PILRpep3 inhibited TEM of monocytes as well as endothelial cell tube formation. RA is a chronic inflammatory disease involving uncontrolled infiltration of various immune cells into the synovial tissues. The formation of new blood vessels to the synovium is another key event in RA progression. The importance of β1 integrin functions in these processes has been well documented (Azcutia et al., 2013; Choy, 2012; Davignon et al., 2013; Kim et al., 2000; Liote et al., 1996; Paleolog, 2009; Parsons et al., 2012; Ucuzian et al., 2010). We reasoned that PILR peptide-induced activation of CD99 could inhibit TEM of leukocytes and angiogenesis via suppression of β1 integrin activity. Indeed, PILRpep3 treatment inhibited transmigration of monocytes through an endothelial monolayer and tube formation induced by VEGF in a dose-dependent manner. In addition, peptide injection significantly suppressed monocyte infiltration into locally inflamed ear skin induced by topical application of PMA. The influence of PILR-derived peptides on the inflammatory response was confirmed in CIA mice showing typical histological aspects of arthritis, severe monocyte/macrophage infiltration and joint deformity, and was comparable to that of MTX. MTX is widely used for treating certain types of cancer, psoriasis, and inflammatory diseases including RA (Tian and Cronstein, 2007). It was developed as a folic acid analogue, interfering with the growth of certain cells such as cancer and bone marrow cells, by inhibiting purine and pyrimidine synthesis. However, our study showed that PILRpep3 specifically interacted with CD99 expressed on the surface of monocytes, and subsequently interfered with cellular adhesion and TEM, giving rise to the suppression of immune responses. Thus, simultaneous use of MTX and PILRpep3 might be more powerful and effective for the treatment of RA. These results suggest that PILRpep3-induced decrease in affinity of β1 integrin might suppress inflammatory reactions by reducing integrin-mediated leukocyte infiltration and inflammation-associated angiogenesis.

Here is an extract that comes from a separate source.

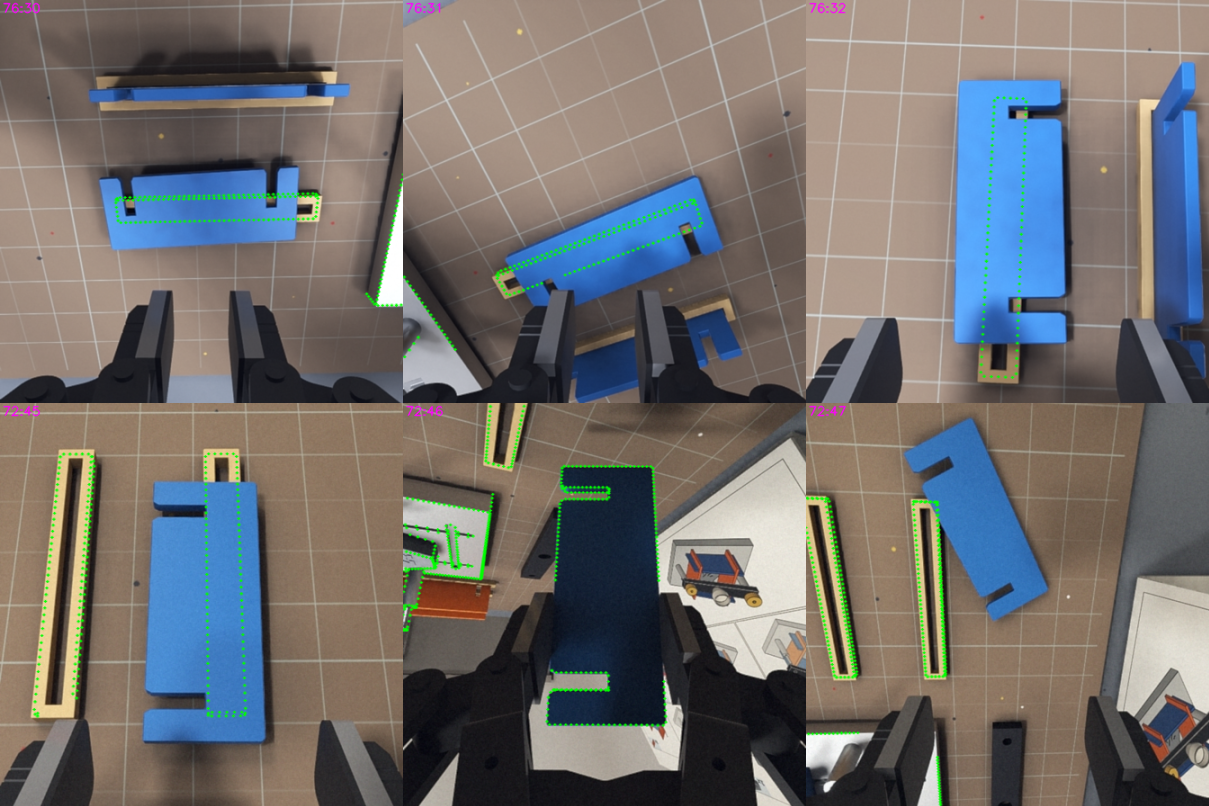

Both β1 and β2 integrin families play a central role in the adhesion of monocytes/macrophages to the endothelium or ECM and extravasation to the inflamed tissues (McNally and An derson, 2002). The basal expression of β1 integrin molecules (VLA-1 to VLA-6) in monocytes is merely detectable, but expression is upregulated when monocytes are stimulated by inflammation-mediated cytokines such as TNF, IFN, or interleukins, or by crosslinking of β2 integrin (McNally and Anderson, 2002; Rubio et al., 1995). It has been known that β1 integrin molecules are upregulated on the surface of the cells in response to LPS (Kang et al., 1995; McNally and Anderson, 2002). Consistently, our results showed that adhesion of LPS-treated monocytes to the ECM was significantly increased as compared to that of non-treated monocytes, and PILRpep3 more dramatically inhibited β1 integrin-mediated adhesion of monocytes treated with LPS. This might be due to upregulation of the surface expression of β1 integrin molecules. Of note, PILRpep3 did not affect monocyte infiltration in the non-inflamed skin. For several decades, it has been considered that macrophages are major mediators of inflammation in patients with RA (Bauer et al., 2009; Kraan et al., 2001). Massive amounts of monocytes are continuously recruited into the synovium and subsequently stimulate monocyte-to-macrophage differentiation, leading to the accumulation of macrophages. Macrophages accumulate various inflammatory mediators, causing eventual destruction of the cartilage and bone. However, monocytes, macrophages, and dendritic cells also contribute to normal immune surveillance to provide efficient immunological defense to protect the host against infection by microbes and to maintain tissue homeostasis. Thus, it is clinically significant that PILRpep3 affects only inflammatory immune response but not normal innate immunity, suggesting that it would not cause any significant immunodeficiency.

In conclusion, our findings demonstrate that PILR-derived agonist ligands activate CD99, which suppresses inflammatory responses via the inactivation of β1 integrin. Accordingly, these PILR-derived agonist ligands can be novel therapeutic drug candidates for inflammatory diseases.